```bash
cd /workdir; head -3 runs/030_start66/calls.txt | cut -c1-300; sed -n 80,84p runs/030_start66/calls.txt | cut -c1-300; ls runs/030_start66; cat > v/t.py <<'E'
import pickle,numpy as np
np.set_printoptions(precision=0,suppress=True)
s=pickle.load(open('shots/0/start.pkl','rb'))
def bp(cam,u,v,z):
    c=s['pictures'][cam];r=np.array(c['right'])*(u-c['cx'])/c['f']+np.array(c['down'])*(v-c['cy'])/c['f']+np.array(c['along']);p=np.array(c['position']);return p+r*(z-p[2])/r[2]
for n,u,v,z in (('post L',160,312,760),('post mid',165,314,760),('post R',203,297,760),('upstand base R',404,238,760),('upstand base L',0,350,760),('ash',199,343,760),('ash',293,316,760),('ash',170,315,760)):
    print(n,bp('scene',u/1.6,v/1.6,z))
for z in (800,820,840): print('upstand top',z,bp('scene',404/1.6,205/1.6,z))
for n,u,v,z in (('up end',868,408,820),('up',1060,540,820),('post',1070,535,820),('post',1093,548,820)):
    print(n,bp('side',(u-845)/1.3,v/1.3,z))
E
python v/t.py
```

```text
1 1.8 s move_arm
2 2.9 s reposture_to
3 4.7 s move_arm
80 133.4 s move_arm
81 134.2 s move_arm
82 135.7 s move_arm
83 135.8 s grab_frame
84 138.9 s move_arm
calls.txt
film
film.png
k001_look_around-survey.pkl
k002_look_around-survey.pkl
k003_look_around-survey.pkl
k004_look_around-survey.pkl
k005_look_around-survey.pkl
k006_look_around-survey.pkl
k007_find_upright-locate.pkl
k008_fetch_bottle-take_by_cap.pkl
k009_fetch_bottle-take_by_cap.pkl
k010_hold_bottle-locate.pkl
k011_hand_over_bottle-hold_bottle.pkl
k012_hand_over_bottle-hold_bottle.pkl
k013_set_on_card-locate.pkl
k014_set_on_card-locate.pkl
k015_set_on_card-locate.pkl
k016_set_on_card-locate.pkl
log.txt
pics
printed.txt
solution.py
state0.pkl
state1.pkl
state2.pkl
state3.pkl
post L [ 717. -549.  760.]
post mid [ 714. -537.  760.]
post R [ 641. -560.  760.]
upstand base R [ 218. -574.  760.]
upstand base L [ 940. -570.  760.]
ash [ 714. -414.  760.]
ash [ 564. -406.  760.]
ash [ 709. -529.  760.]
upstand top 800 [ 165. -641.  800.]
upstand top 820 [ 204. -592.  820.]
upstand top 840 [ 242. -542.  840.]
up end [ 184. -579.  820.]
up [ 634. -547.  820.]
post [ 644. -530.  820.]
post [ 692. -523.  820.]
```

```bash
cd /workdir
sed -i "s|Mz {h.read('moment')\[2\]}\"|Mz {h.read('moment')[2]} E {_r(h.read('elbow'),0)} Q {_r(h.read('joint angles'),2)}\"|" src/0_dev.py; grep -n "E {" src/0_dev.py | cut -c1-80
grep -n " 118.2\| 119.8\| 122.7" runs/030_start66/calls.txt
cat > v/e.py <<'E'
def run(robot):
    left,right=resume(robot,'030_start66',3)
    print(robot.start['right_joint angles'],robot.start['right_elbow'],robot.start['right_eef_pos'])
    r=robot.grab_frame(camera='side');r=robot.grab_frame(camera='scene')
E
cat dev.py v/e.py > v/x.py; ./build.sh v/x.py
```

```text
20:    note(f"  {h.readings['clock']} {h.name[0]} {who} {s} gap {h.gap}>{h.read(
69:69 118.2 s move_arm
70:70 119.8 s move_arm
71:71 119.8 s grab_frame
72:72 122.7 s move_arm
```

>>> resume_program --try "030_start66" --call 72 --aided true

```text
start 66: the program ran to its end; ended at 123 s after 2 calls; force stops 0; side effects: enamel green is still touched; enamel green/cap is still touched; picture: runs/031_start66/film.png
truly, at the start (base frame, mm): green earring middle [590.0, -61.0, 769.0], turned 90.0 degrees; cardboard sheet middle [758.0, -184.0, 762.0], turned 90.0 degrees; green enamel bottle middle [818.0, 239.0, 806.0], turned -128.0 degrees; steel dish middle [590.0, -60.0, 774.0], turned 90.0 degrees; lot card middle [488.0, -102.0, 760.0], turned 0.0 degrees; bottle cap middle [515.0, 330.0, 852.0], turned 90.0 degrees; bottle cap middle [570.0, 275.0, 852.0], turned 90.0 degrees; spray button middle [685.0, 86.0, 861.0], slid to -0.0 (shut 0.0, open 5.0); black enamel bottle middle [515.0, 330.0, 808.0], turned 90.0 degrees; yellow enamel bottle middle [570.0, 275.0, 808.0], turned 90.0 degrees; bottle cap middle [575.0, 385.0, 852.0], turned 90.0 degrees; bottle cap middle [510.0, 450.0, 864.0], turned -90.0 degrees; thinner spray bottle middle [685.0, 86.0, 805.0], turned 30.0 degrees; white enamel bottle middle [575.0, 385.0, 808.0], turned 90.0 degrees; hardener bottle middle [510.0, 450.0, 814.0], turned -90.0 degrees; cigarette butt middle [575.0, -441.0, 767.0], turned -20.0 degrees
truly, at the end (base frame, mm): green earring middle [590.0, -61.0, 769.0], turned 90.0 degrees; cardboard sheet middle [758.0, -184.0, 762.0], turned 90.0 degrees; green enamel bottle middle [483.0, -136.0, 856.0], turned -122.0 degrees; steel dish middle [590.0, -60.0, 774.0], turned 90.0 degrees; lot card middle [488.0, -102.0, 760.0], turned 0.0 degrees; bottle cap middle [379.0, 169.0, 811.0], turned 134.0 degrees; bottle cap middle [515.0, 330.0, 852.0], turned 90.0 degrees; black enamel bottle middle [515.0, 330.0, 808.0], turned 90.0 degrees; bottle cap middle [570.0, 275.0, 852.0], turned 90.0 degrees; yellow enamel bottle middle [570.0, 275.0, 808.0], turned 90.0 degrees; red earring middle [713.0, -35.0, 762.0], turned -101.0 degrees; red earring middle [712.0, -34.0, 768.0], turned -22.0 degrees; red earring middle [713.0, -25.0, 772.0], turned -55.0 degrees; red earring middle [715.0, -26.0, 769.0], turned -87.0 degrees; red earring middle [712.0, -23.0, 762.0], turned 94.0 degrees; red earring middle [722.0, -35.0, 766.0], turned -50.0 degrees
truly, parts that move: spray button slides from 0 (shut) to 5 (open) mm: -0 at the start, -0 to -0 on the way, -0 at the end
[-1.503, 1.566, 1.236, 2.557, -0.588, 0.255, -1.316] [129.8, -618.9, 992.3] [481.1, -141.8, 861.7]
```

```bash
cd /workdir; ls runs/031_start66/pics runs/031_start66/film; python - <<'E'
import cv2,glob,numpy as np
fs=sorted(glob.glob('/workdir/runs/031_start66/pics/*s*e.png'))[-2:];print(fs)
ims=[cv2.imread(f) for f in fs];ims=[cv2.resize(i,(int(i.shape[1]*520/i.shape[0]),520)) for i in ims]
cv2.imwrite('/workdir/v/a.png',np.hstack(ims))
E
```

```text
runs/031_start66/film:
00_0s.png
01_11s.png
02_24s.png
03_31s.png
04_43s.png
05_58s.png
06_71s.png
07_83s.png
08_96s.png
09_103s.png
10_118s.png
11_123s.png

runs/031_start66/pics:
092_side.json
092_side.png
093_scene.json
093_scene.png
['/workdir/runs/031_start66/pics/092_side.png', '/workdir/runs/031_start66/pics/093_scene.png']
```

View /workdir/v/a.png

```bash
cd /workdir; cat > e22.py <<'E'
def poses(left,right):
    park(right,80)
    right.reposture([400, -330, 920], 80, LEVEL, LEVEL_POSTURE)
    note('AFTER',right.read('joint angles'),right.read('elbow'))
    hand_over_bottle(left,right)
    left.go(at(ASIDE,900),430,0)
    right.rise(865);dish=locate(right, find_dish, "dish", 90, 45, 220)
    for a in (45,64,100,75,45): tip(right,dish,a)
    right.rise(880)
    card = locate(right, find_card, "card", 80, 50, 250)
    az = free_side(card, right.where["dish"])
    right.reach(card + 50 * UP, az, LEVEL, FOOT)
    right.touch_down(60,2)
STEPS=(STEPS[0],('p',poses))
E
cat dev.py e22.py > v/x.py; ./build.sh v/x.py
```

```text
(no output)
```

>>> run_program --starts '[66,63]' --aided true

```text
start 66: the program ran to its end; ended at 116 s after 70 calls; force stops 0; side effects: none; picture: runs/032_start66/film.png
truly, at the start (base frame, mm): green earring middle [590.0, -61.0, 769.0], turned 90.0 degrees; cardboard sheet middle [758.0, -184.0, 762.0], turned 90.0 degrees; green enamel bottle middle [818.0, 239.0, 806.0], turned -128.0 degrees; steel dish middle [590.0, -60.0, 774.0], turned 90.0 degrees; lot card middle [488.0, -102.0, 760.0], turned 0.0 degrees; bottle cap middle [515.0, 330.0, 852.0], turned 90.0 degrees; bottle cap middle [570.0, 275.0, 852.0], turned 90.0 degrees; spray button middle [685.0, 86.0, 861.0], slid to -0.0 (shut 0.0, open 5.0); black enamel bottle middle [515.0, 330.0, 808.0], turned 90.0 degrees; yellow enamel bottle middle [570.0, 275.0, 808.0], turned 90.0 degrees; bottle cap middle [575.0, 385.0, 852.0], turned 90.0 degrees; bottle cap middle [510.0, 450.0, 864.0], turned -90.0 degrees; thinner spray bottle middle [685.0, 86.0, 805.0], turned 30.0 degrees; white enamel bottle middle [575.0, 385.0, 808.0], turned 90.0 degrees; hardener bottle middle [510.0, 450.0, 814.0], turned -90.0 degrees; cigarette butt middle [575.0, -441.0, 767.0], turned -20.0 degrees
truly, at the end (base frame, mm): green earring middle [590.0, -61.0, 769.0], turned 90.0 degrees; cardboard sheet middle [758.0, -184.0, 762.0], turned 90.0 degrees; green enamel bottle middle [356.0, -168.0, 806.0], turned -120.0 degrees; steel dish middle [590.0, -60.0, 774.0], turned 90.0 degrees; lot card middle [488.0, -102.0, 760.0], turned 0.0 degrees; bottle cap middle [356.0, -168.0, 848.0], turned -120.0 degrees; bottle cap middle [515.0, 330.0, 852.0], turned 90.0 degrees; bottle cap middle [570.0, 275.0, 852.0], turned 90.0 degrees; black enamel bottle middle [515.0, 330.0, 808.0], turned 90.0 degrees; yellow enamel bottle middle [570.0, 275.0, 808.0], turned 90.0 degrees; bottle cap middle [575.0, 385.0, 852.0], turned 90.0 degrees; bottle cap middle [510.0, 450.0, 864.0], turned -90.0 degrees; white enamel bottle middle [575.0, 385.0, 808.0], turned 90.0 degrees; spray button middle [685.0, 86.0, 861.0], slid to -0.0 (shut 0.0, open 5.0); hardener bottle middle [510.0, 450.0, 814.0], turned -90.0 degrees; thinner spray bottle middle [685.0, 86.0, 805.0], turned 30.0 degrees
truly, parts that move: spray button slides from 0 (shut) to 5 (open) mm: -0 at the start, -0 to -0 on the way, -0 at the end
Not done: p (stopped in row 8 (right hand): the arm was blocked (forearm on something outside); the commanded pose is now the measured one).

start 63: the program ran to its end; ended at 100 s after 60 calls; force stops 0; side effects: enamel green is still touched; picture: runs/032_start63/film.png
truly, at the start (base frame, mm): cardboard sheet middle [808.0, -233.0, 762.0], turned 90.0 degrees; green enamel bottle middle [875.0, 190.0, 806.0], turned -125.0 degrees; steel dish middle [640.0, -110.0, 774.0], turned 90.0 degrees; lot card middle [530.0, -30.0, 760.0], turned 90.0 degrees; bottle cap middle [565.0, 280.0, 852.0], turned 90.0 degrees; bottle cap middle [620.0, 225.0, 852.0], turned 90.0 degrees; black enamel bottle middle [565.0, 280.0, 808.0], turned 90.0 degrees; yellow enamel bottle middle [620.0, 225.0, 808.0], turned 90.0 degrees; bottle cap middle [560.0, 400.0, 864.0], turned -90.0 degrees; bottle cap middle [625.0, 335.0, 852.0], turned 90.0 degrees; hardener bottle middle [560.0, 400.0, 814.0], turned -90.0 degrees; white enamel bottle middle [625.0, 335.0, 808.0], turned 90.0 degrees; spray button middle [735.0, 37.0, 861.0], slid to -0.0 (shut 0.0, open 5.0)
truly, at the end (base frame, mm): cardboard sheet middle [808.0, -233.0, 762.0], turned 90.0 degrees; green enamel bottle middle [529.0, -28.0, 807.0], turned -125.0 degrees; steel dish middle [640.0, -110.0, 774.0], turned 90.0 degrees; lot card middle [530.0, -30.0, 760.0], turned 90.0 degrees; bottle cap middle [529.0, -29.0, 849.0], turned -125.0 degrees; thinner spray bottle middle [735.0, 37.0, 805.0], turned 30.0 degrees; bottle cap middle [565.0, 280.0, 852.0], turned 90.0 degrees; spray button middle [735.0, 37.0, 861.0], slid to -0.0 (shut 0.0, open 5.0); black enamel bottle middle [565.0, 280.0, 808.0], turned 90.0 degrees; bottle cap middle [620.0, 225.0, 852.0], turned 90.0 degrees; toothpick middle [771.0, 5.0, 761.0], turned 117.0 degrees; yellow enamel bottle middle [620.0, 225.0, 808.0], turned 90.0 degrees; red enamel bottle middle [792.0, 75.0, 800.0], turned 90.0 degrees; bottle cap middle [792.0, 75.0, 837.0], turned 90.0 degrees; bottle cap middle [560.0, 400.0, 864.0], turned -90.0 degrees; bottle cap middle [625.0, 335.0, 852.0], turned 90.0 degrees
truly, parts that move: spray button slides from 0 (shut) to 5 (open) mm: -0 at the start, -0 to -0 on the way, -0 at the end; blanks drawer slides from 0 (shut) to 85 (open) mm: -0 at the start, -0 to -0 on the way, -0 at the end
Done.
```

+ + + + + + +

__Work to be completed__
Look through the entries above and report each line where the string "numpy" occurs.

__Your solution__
import pickle,numpy as np
import cv2,glob,numpy as np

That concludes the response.